New measures to crack down on serious cyber crime are not enough without the resources to enforce them a partner at KPMG Forensics has warned.
Proposals to combat fraud through greater controlled data sharing within the public sector, and between the private and public sectors were set out yesterday as the Home Office published the Serious Crime Bill.
But Jeremy Outen, partner at KPMG Forensic says the measures need to be accompanied by proper resourcing from government and investment in training for police investigators.
“I welcome these powers, but in terms of implementing them there is going to need to be a huge investment in the data analytical and financial investigation skills to make the most of them,” said Outen.
“There needs to be a change of attitude on the part of law enforcement, and certainly a serious upskilling in the areas of financial investigation and using technology effectively.”

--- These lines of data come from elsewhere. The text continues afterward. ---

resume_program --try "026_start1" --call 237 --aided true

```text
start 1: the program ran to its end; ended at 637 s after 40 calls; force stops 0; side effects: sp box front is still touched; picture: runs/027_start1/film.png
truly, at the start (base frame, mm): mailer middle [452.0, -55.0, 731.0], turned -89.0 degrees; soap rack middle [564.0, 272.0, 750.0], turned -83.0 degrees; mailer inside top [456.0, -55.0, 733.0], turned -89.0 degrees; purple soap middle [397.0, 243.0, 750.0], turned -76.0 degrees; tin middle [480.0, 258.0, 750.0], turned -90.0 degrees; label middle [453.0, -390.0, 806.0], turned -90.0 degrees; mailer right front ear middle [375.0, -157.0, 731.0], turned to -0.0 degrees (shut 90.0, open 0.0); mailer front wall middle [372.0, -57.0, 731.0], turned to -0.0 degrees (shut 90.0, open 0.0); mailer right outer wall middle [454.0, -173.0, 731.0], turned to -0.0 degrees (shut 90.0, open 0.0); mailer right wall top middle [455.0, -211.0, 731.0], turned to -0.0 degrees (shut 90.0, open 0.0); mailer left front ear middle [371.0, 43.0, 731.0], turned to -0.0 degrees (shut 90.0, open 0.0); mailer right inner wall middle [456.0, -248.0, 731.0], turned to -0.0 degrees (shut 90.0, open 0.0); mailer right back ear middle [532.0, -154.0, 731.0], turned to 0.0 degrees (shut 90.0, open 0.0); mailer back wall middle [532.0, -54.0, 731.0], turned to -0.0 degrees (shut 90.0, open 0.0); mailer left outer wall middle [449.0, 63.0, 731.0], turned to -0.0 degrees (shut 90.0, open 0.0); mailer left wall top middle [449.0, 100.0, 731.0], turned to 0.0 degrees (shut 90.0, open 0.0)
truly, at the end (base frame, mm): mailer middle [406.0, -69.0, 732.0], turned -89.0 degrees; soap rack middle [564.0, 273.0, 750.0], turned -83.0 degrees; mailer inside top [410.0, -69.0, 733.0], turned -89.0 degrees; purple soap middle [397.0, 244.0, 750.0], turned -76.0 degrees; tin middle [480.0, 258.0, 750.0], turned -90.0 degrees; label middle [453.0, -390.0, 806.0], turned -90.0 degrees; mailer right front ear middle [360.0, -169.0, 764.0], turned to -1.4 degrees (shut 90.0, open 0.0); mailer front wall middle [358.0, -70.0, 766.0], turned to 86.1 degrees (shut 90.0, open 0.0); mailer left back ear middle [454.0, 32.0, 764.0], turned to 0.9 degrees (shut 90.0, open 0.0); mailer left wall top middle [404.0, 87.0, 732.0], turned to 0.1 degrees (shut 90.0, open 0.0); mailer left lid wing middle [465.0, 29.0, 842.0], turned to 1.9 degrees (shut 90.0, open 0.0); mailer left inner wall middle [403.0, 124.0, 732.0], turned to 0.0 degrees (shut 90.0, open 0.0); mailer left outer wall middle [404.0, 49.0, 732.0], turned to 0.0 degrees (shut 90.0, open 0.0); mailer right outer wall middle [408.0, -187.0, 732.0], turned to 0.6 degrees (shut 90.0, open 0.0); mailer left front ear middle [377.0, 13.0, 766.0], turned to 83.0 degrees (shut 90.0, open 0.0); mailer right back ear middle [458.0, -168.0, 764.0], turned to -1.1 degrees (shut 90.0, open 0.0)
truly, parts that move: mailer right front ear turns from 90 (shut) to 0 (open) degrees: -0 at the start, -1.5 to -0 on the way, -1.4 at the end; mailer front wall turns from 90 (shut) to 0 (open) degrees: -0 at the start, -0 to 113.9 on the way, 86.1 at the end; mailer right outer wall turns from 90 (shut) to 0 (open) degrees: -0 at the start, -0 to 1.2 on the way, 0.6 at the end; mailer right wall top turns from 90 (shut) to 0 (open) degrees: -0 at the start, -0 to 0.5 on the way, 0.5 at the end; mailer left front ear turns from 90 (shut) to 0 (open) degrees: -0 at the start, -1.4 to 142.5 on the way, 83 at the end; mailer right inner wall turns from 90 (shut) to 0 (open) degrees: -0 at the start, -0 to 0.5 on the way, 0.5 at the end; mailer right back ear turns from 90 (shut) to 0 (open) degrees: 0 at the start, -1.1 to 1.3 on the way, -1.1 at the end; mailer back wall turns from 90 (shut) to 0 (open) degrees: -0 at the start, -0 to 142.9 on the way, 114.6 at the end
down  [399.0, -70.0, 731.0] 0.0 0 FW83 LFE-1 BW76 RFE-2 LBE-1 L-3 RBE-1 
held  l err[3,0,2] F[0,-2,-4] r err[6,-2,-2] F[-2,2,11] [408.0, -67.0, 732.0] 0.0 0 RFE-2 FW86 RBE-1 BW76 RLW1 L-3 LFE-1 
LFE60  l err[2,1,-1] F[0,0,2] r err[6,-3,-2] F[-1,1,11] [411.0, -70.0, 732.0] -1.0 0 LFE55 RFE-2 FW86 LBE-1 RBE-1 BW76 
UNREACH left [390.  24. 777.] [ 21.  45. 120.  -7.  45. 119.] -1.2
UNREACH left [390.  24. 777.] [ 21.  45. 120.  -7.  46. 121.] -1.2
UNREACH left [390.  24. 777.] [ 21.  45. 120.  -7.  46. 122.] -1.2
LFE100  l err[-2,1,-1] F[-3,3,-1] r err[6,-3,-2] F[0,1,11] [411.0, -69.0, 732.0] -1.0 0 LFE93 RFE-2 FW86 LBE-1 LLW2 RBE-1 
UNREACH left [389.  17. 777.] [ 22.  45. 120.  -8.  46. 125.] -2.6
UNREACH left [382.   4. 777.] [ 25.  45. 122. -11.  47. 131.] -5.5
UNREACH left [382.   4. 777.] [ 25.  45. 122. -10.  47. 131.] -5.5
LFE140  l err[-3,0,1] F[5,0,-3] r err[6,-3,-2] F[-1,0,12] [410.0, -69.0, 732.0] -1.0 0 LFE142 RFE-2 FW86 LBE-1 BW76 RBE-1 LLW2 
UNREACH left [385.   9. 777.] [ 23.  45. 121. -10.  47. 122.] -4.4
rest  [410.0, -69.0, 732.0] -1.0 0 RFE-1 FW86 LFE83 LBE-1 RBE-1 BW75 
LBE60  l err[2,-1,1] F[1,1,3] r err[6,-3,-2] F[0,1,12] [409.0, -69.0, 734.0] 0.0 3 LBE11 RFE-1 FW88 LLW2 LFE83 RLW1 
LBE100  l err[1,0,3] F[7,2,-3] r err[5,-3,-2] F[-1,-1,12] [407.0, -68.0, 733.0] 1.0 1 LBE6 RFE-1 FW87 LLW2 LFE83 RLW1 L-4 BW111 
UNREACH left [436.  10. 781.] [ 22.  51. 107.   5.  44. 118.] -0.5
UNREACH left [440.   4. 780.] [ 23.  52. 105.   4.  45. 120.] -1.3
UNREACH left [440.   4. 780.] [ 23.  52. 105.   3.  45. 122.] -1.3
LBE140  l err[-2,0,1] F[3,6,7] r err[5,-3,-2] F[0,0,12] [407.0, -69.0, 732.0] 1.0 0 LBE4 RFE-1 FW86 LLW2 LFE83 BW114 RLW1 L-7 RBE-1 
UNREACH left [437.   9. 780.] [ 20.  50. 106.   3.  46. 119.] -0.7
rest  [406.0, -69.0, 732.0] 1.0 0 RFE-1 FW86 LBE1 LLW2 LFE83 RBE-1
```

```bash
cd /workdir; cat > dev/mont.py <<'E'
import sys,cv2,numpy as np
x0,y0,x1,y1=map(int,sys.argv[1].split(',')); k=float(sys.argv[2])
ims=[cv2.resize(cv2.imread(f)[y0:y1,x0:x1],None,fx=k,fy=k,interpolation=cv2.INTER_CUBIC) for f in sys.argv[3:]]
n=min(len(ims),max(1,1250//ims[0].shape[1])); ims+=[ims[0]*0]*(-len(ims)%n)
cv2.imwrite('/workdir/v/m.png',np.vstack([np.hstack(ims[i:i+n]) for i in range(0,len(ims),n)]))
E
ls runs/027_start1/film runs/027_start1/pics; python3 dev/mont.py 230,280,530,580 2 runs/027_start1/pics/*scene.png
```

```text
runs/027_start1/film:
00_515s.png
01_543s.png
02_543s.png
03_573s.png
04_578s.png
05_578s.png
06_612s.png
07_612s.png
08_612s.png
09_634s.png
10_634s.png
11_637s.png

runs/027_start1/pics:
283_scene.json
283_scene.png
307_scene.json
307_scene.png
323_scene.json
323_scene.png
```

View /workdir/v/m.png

“By adding more and more powers – because every year there is another round – you are compensating for the lack of skilled resource to enact them. The more pressing problem is getting the resource.
He also believes there should be training for police investigators. “The point is there is a number of cases that I’ve been involved investigating and prosecuting where the techniques that organisations are using to move their assets around and legitimise them, are pretty complex and there is actually quite a bit of sophistication needed as an investigator to track it down and investigate, make the case and get the assets back.”
He also thinks the government should look to the private sector for best practice. “I think [the government] are a bit behind the private sector in terms of people and the investment in terms of hardware and software.
The wide range of possible cyber frauds, together with under-reporting, makes it difficult to form a comprehensive picture of the scale
“There are a number of estimates out there, but what is certain is that it’s a very big number, that is measured in tens billions and the amounts being recovered now, are measured in the hundred millions. So we are quite a long way short of undermining the criminal e-economy”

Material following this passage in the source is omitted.